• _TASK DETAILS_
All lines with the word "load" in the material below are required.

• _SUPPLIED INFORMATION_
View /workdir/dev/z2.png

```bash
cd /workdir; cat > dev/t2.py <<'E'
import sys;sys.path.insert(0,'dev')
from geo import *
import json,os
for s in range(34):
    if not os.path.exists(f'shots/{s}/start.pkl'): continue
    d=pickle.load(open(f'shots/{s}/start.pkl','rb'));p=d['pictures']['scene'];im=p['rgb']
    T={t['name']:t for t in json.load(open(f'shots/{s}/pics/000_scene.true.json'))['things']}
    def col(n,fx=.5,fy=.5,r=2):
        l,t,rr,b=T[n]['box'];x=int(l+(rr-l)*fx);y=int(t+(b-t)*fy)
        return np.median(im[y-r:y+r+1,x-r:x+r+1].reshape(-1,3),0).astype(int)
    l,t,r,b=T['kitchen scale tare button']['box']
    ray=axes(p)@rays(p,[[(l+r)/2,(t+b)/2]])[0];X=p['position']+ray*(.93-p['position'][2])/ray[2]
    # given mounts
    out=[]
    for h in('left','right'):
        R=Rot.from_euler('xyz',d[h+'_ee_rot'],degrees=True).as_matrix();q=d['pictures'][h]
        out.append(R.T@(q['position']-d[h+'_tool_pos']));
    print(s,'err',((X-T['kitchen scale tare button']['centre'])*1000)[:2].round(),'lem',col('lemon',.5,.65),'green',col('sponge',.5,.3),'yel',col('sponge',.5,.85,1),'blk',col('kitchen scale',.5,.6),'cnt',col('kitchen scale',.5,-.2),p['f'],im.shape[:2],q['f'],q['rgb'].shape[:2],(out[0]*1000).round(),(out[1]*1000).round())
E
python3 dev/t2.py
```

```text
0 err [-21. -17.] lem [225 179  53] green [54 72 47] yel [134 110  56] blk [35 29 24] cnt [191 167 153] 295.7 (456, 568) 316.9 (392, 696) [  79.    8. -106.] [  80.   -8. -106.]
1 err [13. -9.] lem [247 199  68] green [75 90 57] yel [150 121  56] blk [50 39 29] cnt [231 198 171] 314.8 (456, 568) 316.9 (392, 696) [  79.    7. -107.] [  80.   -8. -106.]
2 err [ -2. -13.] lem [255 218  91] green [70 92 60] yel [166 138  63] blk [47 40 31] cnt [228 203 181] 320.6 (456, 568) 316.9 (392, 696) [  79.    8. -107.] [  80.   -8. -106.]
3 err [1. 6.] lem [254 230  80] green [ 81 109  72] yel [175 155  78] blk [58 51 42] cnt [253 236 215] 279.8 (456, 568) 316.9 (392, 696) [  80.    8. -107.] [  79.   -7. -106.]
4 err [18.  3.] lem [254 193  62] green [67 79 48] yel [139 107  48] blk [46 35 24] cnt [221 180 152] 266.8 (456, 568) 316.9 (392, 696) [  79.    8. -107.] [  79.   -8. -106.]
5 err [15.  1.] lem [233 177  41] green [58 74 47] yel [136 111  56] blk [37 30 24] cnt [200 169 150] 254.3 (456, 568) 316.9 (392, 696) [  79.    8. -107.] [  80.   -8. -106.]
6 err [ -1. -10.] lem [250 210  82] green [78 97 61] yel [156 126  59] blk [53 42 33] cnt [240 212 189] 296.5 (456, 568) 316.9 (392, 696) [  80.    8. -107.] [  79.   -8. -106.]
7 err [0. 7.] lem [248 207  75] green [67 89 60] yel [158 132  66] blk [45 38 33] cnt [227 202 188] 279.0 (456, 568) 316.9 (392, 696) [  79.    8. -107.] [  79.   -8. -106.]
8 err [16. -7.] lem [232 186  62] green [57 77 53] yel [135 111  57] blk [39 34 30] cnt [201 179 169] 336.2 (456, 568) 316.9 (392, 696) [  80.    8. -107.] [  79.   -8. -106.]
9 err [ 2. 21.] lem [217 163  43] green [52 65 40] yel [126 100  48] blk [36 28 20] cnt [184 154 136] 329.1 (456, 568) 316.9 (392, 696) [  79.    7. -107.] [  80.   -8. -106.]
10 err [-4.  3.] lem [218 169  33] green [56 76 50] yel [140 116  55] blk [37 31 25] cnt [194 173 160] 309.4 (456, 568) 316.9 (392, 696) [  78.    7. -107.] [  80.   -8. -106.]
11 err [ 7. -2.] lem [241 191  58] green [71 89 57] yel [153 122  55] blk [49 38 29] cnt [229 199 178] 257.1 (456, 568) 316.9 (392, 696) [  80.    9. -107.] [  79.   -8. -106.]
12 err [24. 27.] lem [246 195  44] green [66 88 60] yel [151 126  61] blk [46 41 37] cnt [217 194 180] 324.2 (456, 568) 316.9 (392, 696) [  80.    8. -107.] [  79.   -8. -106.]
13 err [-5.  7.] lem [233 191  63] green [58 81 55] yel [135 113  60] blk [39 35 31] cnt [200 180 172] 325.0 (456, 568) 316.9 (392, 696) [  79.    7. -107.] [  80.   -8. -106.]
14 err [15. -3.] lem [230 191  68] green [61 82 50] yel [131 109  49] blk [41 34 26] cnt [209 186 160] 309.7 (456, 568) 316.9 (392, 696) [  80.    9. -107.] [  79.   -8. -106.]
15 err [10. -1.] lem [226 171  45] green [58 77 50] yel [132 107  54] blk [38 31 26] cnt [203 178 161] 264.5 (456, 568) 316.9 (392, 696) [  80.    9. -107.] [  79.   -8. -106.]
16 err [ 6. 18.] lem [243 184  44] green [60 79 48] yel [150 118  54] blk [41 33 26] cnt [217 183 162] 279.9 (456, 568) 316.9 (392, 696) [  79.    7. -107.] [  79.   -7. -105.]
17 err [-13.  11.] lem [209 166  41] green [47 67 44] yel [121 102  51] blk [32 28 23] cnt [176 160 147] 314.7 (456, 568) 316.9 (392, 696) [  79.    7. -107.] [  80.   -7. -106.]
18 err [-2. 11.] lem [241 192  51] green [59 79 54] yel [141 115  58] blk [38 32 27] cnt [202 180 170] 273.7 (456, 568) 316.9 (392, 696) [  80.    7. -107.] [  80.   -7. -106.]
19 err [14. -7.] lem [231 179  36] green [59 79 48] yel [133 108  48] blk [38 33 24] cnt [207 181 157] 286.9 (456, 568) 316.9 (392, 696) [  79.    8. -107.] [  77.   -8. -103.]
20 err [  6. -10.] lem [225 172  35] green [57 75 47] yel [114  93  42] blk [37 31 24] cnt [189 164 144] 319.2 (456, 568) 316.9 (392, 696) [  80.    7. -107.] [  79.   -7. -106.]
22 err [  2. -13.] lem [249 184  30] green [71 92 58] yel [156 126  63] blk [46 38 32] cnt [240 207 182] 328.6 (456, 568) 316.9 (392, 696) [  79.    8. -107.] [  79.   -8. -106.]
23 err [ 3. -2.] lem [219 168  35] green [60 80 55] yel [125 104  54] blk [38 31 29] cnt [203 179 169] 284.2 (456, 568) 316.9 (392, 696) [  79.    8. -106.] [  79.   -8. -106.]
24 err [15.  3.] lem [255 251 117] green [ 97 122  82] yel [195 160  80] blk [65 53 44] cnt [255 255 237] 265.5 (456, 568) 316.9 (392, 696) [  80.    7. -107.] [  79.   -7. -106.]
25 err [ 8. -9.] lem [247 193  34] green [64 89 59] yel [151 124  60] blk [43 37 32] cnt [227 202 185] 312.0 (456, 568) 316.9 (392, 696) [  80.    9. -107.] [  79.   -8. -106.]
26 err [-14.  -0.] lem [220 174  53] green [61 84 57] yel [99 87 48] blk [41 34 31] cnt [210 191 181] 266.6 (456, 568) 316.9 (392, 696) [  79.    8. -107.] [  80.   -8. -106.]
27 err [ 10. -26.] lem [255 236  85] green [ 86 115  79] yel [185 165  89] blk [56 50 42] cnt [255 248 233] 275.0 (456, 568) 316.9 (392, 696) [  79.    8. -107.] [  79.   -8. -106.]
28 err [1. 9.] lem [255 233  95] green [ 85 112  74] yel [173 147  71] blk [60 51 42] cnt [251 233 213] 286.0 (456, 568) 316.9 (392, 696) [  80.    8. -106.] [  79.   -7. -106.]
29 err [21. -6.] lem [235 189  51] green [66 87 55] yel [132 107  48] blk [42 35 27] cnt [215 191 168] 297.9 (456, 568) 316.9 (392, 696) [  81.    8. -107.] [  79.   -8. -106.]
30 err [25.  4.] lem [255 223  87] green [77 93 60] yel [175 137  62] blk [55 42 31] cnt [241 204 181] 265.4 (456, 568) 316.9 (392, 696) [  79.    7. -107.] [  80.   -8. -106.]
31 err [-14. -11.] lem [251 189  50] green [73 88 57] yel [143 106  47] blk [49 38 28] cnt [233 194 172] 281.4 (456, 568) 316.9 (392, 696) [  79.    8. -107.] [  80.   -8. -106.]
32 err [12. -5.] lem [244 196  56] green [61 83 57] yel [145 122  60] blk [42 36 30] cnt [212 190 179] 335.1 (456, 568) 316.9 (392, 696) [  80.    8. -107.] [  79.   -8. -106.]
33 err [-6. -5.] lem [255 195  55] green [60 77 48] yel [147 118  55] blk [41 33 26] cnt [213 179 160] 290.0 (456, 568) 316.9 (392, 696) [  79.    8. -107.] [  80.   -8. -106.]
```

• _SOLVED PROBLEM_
    d=pickle.load(open(f'shots/{s}/start.pkl','rb'));p=d['pictures']['scene'];im=p['rgb']
    T={t['name']:t for t in json.load(open(f'shots/{s}/pics/000_scene.true.json'))['things']}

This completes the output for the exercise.